Uma economia florestal - “A gente quer que o Pará se torne um estado de economia florestal”. Assim o Secretário Adjunto da Secretaria de Estado do Meio Ambiente do Estado do Pará (Sema), Marcelo Françoso, definiu a posição do Governo do Estado. Para ele, o setor produtivo paraense deve investir no reflorestamento e na produção de madeira de plantio em áreas degradadas, como forma de reduzir a pressão madeireira sobre a floresta nativa. Françoso participou do Painel de empresários e tomadores de decisão, que aconteceu na quarta-feira, dia 7, pela manhã. Da sessão participaram ainda, o representante da Federação de Agricultura do Estado do Pará (Faepa), Armando Soares, e o Secretário de Meio Ambiente do Mato Grosso, Salatiel Alves Araújo, que criticou os dados do sistema de Detecção de Desmatamento em Tempo Real (Deter) divulgados pelo Instituto Nacional de Pesquisas Espaciais (Inpe) sobre o desmatamento no estado.
Já a representante do Ministério do Meio Ambiente, Fernanda Carvalho, falou sobre as estratégias adotadas pelo governo federal para combater o desmatamento, como a criação de 20 milhões de hectares de unidades de conservação e a homologação de 10 milhões de hectares de terras indígenas.
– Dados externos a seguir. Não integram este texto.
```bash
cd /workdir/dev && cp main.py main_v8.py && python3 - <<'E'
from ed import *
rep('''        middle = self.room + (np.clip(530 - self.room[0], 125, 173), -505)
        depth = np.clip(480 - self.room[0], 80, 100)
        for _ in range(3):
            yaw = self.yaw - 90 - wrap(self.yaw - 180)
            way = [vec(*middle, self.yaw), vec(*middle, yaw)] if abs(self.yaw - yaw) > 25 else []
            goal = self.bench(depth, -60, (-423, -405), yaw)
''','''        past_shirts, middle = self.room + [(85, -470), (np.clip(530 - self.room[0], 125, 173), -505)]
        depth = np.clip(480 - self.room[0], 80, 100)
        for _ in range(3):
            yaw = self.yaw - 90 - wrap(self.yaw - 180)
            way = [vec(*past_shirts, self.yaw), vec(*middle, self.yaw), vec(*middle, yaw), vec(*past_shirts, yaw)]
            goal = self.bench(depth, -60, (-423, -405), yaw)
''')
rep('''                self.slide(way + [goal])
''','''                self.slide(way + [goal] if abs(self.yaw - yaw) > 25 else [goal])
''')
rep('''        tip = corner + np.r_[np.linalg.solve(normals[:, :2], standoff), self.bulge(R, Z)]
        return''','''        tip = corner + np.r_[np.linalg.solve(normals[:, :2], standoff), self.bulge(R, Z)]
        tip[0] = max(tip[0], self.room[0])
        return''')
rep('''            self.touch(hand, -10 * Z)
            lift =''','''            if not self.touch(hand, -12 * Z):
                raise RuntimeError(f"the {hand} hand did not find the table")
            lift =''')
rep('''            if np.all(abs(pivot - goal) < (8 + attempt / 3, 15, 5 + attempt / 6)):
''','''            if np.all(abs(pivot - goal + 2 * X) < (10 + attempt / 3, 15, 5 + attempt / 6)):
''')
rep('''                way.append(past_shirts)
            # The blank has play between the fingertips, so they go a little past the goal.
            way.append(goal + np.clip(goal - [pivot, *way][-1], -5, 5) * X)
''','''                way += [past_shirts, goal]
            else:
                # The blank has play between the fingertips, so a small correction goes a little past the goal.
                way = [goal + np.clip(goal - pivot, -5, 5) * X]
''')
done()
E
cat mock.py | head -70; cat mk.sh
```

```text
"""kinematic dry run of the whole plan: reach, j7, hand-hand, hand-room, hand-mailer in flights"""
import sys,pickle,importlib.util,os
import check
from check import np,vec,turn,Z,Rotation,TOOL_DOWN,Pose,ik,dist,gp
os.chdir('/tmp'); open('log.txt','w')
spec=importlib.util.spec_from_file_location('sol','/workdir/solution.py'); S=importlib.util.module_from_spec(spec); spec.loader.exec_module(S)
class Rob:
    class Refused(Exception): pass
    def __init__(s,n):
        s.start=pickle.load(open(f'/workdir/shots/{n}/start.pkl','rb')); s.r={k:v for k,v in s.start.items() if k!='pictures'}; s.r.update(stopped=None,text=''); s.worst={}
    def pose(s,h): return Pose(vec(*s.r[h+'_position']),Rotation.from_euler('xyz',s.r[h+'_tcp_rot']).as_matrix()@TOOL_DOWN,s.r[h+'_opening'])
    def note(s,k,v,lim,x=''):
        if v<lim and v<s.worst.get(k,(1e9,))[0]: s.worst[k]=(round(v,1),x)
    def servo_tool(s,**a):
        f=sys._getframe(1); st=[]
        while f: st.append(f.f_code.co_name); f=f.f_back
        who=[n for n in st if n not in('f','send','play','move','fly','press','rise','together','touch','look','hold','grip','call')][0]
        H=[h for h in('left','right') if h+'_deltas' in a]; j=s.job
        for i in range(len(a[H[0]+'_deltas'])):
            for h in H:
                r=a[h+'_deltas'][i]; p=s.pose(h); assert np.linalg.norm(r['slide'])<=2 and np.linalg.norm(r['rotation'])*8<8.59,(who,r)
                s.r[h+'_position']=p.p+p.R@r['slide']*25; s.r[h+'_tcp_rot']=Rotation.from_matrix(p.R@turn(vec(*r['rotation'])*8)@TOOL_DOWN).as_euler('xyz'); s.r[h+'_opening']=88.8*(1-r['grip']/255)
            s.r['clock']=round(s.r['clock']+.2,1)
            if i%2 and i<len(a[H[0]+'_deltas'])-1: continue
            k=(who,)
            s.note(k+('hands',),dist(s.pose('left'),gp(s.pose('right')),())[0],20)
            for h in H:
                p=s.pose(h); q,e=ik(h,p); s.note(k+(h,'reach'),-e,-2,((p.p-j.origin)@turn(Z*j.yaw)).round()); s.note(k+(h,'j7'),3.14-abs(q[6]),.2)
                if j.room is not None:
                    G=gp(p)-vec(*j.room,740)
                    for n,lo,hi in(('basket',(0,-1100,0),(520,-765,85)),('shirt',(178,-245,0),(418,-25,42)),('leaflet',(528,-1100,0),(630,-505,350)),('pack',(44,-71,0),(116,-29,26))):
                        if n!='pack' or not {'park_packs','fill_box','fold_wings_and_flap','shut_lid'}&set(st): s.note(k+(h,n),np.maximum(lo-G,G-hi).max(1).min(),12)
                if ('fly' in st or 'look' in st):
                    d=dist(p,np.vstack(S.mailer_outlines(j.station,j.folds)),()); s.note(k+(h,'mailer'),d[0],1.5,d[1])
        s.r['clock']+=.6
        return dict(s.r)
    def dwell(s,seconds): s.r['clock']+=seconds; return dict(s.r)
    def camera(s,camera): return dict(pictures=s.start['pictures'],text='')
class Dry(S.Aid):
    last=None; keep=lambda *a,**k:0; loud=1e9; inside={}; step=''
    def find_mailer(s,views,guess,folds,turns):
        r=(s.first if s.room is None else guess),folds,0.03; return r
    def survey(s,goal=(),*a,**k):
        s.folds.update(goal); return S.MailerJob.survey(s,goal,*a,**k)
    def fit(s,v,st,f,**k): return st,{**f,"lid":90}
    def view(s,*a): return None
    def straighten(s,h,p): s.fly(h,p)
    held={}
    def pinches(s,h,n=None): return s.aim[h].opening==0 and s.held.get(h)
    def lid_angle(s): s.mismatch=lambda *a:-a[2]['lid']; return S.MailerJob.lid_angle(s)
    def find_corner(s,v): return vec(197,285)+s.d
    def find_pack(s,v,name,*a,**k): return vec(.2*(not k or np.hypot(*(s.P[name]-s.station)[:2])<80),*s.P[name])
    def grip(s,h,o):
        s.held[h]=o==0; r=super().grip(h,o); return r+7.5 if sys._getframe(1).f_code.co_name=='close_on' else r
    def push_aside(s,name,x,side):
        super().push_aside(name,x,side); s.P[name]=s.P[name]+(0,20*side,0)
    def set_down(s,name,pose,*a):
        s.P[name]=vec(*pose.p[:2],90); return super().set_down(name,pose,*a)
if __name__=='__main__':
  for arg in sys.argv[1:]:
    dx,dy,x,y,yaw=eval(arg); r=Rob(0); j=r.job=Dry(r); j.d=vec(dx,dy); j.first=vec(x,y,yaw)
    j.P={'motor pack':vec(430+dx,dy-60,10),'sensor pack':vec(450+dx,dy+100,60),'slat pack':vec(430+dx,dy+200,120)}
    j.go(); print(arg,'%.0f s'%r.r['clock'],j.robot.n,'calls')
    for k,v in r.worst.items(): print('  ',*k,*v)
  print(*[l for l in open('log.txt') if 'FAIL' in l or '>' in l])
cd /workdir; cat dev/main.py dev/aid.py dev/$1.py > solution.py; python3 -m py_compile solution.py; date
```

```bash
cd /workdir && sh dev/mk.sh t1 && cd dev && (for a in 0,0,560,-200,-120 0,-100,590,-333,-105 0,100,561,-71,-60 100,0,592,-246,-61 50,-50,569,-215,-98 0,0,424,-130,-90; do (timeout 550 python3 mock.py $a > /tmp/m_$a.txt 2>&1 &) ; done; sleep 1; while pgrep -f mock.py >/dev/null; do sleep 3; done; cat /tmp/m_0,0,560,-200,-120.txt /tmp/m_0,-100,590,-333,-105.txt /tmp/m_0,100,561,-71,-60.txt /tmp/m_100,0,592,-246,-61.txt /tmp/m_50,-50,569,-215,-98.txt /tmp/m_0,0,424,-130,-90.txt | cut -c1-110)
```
Fernanda Carvalho destacou ainda o avanço dos sistemas de monitoramento do desmatamento e o fortalecimento da fiscalização realizada pelo IBAMA. “Esse é um desafio que ainda continua, apesar dos avanços alcançados pelo governo”, afirmou.
Dentre as novas ações do MMA, Fernanda destacou a elaboração do Fundo para a Proteção e Conservação da Amazônia, que deverá ser lançado em junho, e o lançamento nesta quinta-feira, dia 8, da Operação Arco Verde, com medidas emergenciais de apoio social aos municípios atingidos pela Operação Arco de Fogo, realizado este ano pelo IBAMA. Na quinta-feira, o Governo Federal lança ainda o Plano Amazônia Sustentável (PAS), um marco de diretrizes baseado em cinco eixos principais: ordenamento fundiário; inclusão social e cidadania; gestão ambiental; fomento das atividades produtivas sustentáveis; e infra-estrutura.Também serão lançadas quatro novas unidades de conservação, uma no Pará e três no Amazonas.
Modelo de sustentabilidade - O debate contou ainda com a participação da diretora do Instituto de Desenvolvimento Florestal do Estado do Pará (Ideflor), Raimunda Monteiro, que falou sobre o compromisso do governo estadual com um novo modelo de desenvolvimento baseado na sustentabilidade. “O Pará tem uma sociedade organizada e aderente às propostas de sustentabilidade”, afirmou.
A diretora do Ideflor defendeu uma política de valorização do extrativismo, que incentive a produção de novos empreendedores florestais e de produtos sustentáveis mais baratos. “A Amazônia tem 25 milhões de habitantes e todos querem se beneficiar da floresta”. Segundo Monteiro, a implementação desse novo modelo de desenvolvimento passa pelo desafio da mobilização social e de uma gestão florestal compartilhada, dentro de um contexto de ordenamento territorial. Ela criticou ainda a falta da participação social na gestão dos recursos minerais. “A mineração continua poderosa e intocável”.
O diretor executivo da Associação das Indústrias Madeireiras do Estado do Pará (AIMEX), Justiniano de Queiroz Netto, também defendeu uma política florestal para a região. “Nós acreditamos na vocação florestal da Amazônia”, afirmou o empresário que reafirmou a necessidade de se reproduzir um modelo sustentável de produção na Amazônia. “A gente tem bons exemplos. O desafio é multiplicá-los”. Para Netto, o desmatamento é um fenômeno sócio-econômico, resultante de um modelo de produção que favorece ao desmatamento. “Só a política da repressão, embora necessária, não é suficiente para combater o desmatamento”.